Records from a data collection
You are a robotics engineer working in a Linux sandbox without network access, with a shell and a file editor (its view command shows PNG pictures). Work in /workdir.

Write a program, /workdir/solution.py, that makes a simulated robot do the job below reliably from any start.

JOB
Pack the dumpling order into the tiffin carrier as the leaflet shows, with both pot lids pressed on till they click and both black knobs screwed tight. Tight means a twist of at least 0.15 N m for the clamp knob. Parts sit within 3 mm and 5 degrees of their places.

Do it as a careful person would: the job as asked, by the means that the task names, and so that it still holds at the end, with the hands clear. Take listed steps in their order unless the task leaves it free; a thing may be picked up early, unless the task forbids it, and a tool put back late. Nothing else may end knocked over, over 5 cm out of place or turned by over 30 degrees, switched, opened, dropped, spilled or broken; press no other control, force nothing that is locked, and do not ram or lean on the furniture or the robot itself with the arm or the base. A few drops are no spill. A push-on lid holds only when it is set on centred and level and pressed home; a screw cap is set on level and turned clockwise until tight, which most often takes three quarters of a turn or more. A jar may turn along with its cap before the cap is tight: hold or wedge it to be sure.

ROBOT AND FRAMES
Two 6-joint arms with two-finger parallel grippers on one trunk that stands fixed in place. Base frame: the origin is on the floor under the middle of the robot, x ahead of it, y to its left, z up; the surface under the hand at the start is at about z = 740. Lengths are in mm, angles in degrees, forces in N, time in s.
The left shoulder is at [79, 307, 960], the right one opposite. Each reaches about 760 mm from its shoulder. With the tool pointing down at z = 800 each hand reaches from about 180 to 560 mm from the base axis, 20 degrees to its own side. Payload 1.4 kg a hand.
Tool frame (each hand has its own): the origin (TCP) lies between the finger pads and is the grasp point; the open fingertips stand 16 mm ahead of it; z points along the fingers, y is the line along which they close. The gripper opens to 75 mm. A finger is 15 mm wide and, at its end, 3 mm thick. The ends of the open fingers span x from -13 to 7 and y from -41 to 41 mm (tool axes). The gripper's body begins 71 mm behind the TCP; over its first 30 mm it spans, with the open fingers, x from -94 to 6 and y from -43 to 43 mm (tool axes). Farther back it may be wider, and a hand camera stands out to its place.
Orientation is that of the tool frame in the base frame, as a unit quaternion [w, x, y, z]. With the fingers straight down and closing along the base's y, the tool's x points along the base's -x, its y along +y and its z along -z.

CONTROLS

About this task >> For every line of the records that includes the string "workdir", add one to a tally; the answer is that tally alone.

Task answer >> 2